Due notizie recenti possono sconvolgere gli uomini e le donne di buona volontà, ovunque li raggiungano queste parole: il 44% dei bambini di una regione italiana, la mia, “appartiene a famiglie prive dei livelli essenziali per una vita accettabile”. Poveri. Lo rivela oggi l’Associazione Save the Children. E’ un dato sconvolgente per molti di noi. Bimbi poveri. Significa avere poco, avere nulla. Vestiti, giocattoli, libri, cibo. A volte in modo assolutamente inconsapevole. Significa, spesso, avere fame. Io li vedo i volti di questi bimbi, quando giocano, e, vi posso assicurare, sono felici, felici e ignari. Ma vedo anche i volti delle mamme e la loro disperazione mi arriva per intero addosso con la stessa forza della valanga d’acqua che si abbatte in un nubifragio. Non in un paese del Terzo Mondo dunque, ma qua, proprio sotto il mio naso, sotto il vostro. Lo sapevate? Che effetto vi fa? Rimanete immuni o fosse solo il fastidio un po’ vi assale? Chi insegna in Sicilia ha la fortuna di averne tanti tra i banchi, di quei bimbi. 44 su 100. Fortuna terribile, certo, ma che blocca i pensieri e quelli di tanti miei colleghi qualche centimetro al di sopra delle mille misere considerazioni inutili che ci capita di leggere o sentire. Non vorrei ripetermi, ma poi qualcuno che non vede e non sa si chiede come mai i ragazzi siciliani siano ultimi nei test scolastici nazionali. Se ne vergognino. Ma sarebbe il meno, prima vengono vestiti e cibo.

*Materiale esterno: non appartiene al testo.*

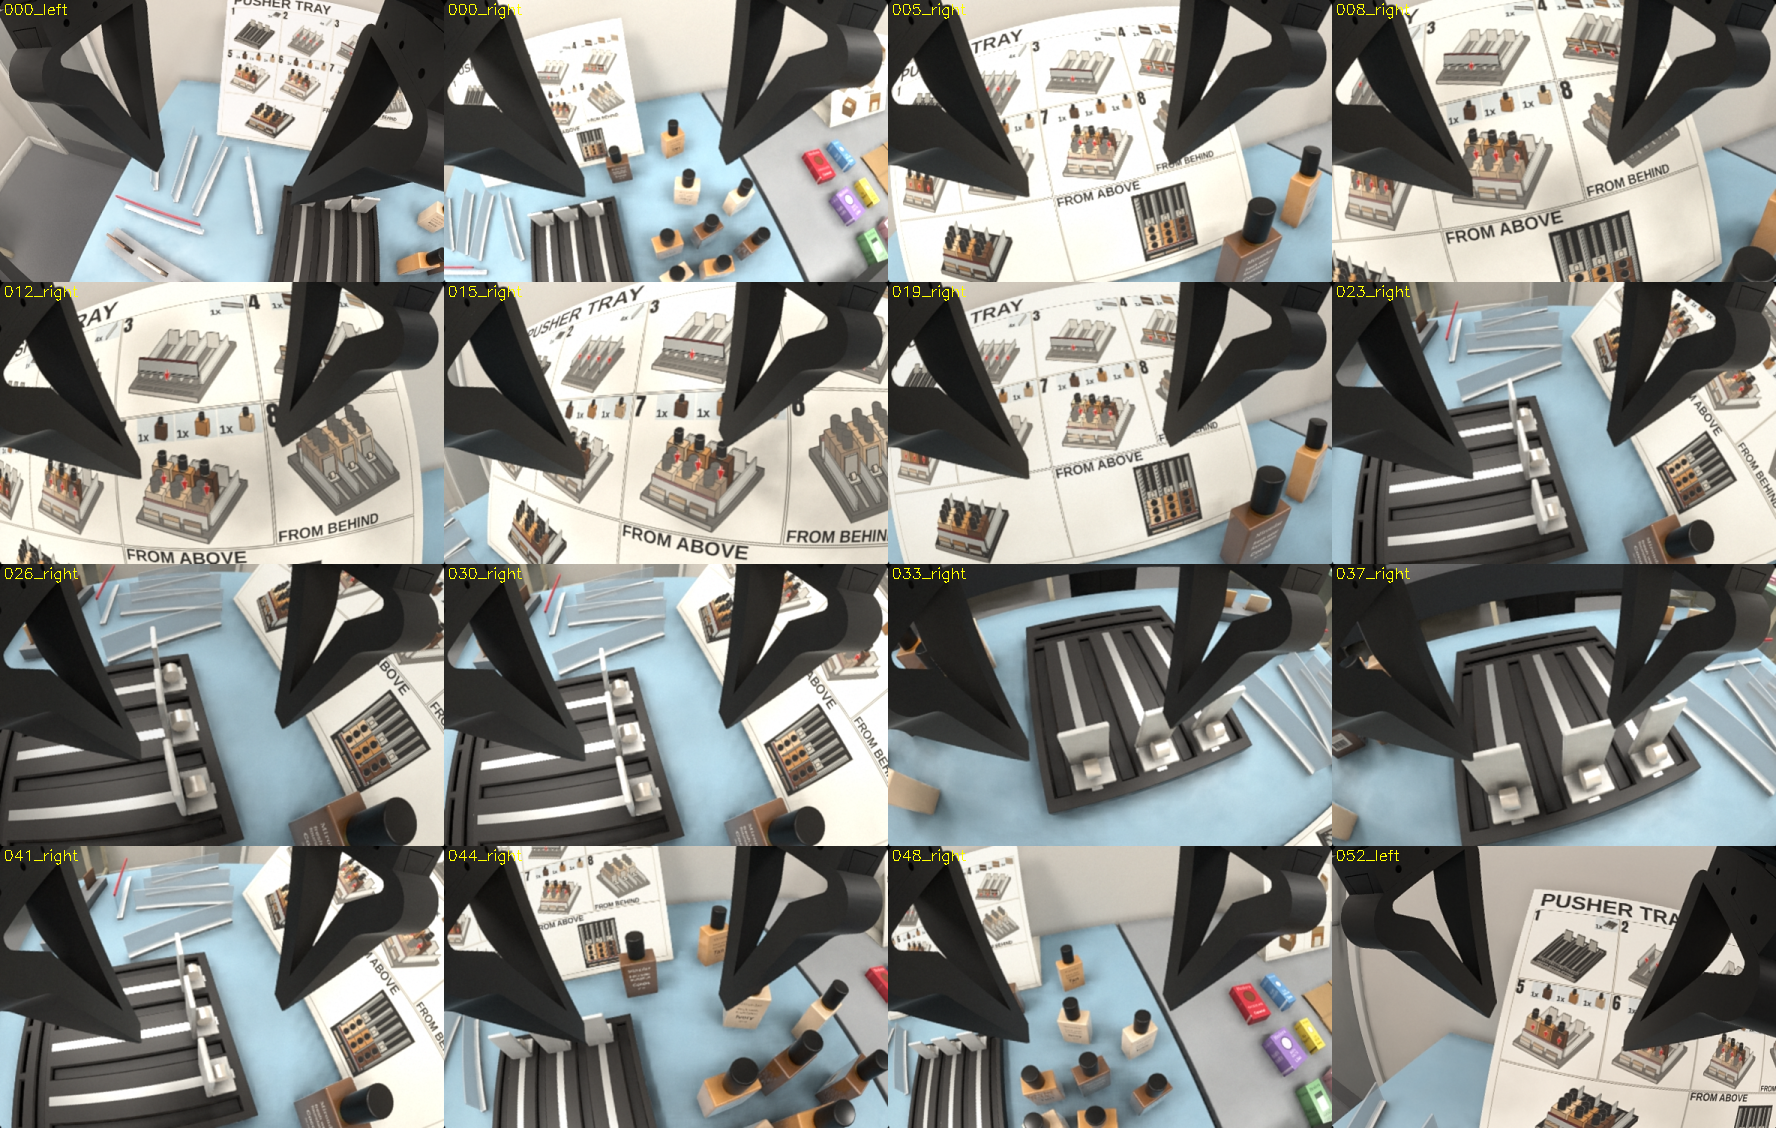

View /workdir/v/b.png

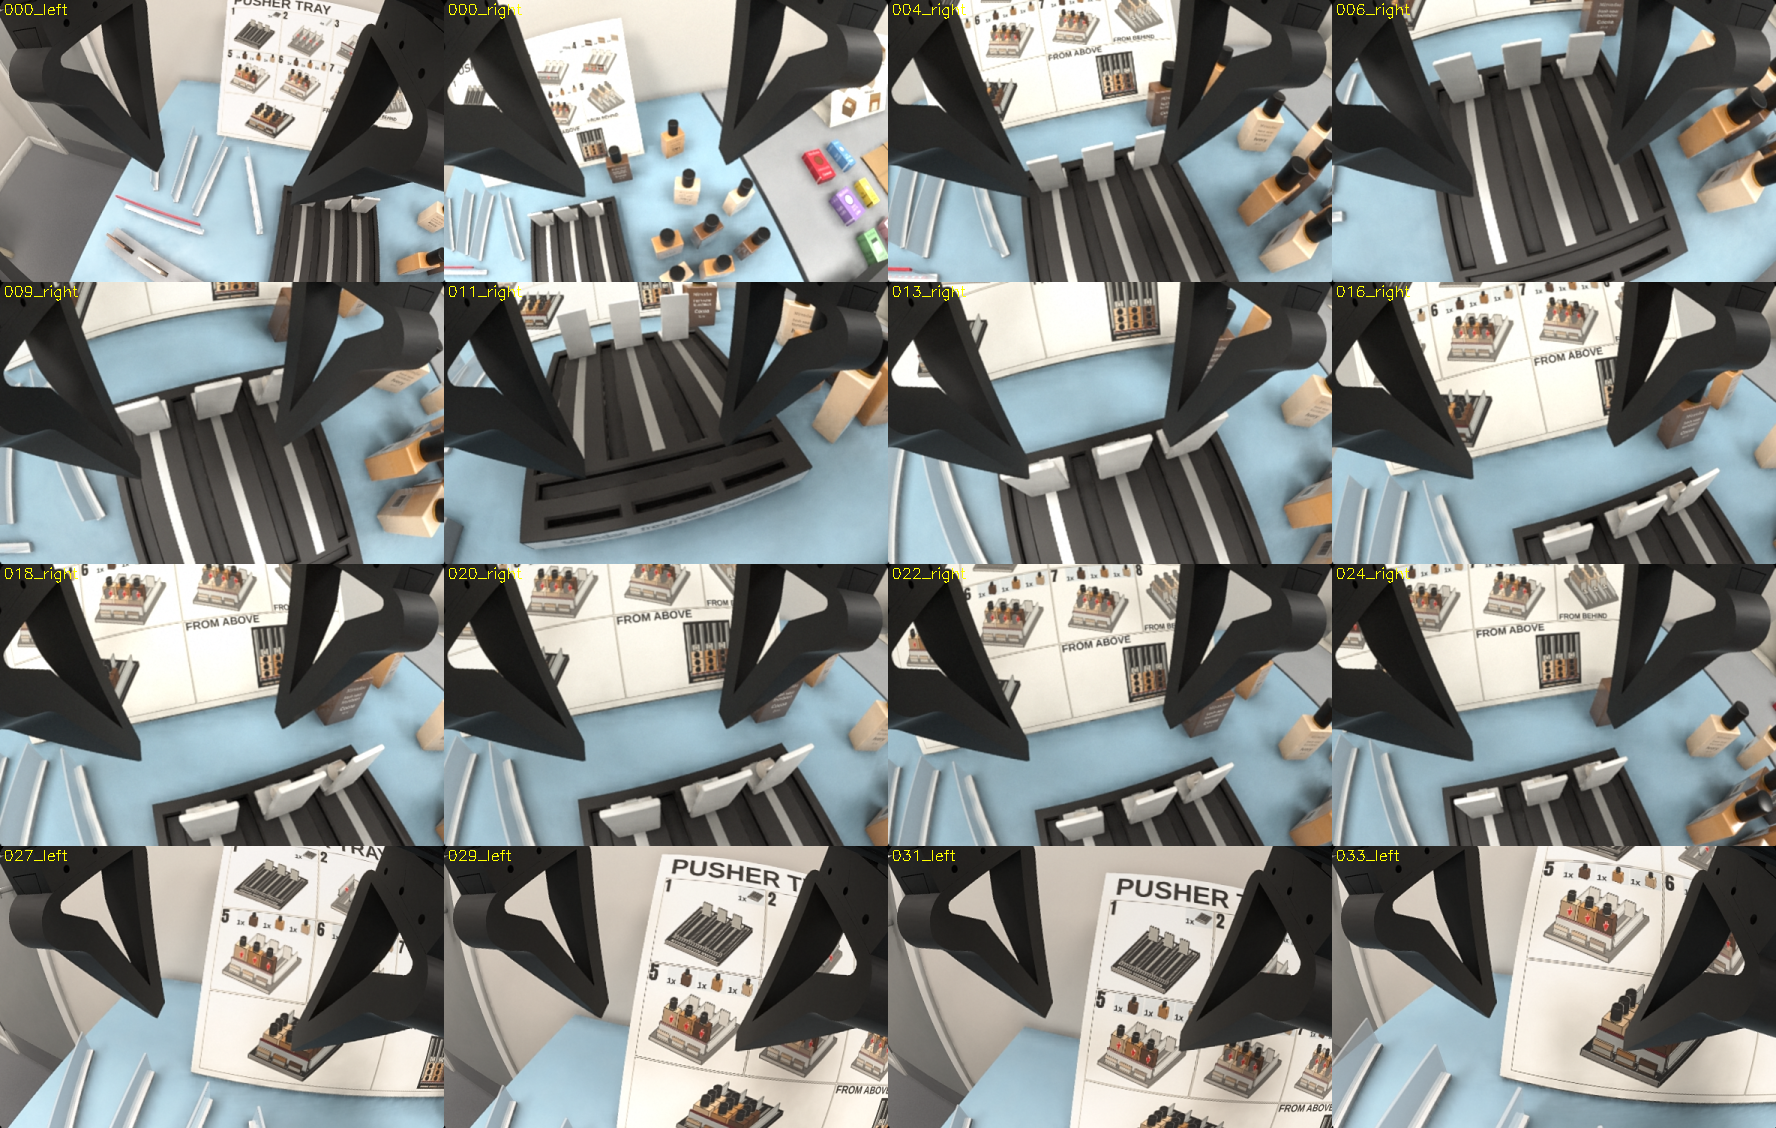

Le oscure vie della coincidenza poi si accendono su una serie di dati diramati da diversi quotidiani proprio in questi giorni: gli stipendi e le pensioni da capogiro dei dipendenti di una pubblica amministrazione speciale, quella della Regione Siciliana. Dunque la mia stessa regione, quella dei 44 bambini su 100 sotto la soglia di povertà. Un stenografo dell’ARS, ad esempio, senza laurea, senza studi superiori, ha uno stipendio di poco superiore ai 6.000 euro, leggi 6.000 euro, e andrà in pensione con poco meno. Molto di più del quadruplo dello stipendio di un insegnante plurilaureato e precario. Molto ma molto di più del tutto del non stipendio da disoccupata della mamma di quello stesso bambino. Lacrime e sangue. Certo, è giusto. Lacrime e sangue dagli italiani per uscire dalla crisi. Ma è demagogia affermare che mi incazzo non poco, fatemi passare la scurrilità, nello scorrere le cifre del privilegio e quelle del destino infame? No, quel verbo non rende il senso di impotenza e di rabbia. Io quello infinito silenzio, le non risposte dei reponsabili e questa voce, quella di chi dice basta, vò comparando. E mi perdo. Ma il naufragare non è affatto dolce. Specie quando nessuno si mette in moto davvero, tra quei corridoi privilegiati, per combatterlo quel destino anzi. Non mi si venga a dire che non è vero. Perché persino la natura potrebbe ribellarsi, aprire una voragine nel terreno e inghiottirli tutti.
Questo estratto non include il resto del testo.